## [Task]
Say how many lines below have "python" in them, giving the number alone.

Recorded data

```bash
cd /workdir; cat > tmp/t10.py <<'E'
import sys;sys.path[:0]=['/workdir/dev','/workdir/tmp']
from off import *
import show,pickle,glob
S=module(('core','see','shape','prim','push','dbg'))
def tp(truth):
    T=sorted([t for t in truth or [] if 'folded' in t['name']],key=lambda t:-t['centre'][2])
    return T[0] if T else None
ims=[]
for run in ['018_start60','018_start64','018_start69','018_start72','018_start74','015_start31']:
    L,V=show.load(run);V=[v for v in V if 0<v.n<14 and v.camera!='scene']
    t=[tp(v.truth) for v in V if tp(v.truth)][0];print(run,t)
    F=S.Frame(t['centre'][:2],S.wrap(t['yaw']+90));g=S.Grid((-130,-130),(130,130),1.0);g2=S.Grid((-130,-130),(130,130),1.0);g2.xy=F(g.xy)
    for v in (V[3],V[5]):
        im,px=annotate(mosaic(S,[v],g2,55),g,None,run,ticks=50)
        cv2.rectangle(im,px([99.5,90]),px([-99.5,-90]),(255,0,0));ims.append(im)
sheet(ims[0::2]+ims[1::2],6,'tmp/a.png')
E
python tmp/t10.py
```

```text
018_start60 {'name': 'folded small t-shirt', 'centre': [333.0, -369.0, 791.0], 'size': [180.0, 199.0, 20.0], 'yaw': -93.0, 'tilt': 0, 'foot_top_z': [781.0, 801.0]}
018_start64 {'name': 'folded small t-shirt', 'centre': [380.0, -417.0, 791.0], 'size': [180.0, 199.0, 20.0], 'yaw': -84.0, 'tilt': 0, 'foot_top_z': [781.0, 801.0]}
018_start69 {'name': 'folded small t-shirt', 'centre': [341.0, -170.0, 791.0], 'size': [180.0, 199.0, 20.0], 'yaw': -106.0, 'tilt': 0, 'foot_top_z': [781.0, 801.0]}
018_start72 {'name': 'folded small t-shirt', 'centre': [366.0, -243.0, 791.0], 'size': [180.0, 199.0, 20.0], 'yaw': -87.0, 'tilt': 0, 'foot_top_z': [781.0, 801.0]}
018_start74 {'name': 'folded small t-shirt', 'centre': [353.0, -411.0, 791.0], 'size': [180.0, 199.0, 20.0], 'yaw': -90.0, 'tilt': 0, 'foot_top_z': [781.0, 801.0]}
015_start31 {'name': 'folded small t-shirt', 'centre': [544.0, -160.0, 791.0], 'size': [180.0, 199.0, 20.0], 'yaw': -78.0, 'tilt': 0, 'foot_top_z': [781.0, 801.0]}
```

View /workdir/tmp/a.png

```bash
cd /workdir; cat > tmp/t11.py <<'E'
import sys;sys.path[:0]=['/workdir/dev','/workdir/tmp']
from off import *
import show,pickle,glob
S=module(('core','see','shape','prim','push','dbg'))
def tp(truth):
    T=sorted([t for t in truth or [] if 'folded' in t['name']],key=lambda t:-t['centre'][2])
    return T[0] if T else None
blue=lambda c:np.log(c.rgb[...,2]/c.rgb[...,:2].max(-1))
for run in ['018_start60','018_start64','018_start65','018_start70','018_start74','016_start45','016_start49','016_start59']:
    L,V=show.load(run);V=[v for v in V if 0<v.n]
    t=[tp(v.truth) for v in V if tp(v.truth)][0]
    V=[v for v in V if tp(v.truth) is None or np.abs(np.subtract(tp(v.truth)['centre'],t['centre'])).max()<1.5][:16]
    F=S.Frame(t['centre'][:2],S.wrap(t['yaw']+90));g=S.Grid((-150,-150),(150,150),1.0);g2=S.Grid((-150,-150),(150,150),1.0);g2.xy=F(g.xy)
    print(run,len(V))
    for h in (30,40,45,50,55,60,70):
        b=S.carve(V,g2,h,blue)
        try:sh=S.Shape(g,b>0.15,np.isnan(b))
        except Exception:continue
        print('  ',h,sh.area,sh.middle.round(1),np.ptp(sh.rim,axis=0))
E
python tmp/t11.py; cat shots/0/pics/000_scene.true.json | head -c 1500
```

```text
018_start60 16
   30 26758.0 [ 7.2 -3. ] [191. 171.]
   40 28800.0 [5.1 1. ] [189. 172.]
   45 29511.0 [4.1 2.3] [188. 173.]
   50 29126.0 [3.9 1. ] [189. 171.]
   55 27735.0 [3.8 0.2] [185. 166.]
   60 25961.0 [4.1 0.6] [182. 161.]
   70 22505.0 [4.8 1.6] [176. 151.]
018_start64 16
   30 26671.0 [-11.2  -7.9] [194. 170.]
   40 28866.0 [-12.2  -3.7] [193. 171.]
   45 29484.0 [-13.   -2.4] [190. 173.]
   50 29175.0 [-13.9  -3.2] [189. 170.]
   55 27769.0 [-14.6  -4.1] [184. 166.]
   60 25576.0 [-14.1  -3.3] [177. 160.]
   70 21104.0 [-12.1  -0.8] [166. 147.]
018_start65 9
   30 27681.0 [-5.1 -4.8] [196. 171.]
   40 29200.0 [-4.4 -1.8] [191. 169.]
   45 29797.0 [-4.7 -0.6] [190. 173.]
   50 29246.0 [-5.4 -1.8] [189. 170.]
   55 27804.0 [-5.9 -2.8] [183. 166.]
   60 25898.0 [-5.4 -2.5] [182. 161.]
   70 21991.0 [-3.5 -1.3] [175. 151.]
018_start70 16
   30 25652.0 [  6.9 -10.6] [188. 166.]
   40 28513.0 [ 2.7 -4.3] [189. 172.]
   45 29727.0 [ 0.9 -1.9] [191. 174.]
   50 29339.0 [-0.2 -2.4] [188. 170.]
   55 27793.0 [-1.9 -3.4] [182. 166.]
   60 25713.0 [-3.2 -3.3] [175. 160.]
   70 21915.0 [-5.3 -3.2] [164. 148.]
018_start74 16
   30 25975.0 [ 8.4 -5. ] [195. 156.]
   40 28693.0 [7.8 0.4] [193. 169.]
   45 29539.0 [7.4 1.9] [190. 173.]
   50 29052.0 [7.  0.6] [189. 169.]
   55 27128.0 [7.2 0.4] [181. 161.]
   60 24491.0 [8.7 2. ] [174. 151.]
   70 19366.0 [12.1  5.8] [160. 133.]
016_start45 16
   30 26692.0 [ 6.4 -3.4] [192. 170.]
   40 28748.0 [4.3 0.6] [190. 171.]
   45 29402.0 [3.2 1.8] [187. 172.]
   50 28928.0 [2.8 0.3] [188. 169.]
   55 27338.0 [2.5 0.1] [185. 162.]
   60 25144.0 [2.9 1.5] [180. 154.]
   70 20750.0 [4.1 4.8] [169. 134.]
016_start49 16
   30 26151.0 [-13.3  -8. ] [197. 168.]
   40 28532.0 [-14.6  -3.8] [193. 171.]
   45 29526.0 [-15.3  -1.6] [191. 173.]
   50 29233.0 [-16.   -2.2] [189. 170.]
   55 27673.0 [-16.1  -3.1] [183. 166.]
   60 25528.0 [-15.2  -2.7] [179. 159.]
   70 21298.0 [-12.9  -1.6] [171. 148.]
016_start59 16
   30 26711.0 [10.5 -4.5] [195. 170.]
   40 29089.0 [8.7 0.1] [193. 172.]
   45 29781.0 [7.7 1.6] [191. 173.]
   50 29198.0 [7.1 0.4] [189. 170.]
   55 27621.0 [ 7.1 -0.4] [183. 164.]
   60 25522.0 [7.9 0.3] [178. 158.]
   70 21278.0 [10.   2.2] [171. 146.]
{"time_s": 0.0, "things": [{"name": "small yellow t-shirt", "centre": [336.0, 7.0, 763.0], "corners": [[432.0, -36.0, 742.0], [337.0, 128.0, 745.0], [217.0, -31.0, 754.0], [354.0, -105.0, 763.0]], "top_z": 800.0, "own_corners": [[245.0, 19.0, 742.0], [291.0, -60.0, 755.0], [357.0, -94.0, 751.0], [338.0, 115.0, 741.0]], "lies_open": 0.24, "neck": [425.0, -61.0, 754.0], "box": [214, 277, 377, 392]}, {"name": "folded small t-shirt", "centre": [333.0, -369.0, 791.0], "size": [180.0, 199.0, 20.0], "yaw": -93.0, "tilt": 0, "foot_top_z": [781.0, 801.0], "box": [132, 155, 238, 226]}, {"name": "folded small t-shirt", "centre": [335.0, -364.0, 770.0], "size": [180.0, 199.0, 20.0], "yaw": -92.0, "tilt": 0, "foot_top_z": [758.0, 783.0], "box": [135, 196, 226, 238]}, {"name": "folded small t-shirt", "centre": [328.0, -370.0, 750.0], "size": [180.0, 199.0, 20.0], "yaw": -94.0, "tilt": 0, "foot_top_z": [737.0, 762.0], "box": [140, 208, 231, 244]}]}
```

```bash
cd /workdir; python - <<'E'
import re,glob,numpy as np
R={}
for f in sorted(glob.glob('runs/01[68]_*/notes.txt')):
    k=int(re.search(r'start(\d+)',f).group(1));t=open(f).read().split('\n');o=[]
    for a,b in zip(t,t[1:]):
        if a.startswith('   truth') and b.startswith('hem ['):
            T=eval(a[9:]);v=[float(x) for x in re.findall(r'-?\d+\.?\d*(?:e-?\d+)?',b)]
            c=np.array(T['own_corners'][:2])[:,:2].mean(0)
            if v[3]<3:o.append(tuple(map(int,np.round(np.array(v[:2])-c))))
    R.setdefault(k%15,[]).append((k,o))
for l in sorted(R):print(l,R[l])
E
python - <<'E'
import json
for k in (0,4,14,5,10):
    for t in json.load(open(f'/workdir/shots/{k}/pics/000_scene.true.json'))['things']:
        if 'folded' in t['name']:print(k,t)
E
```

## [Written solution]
4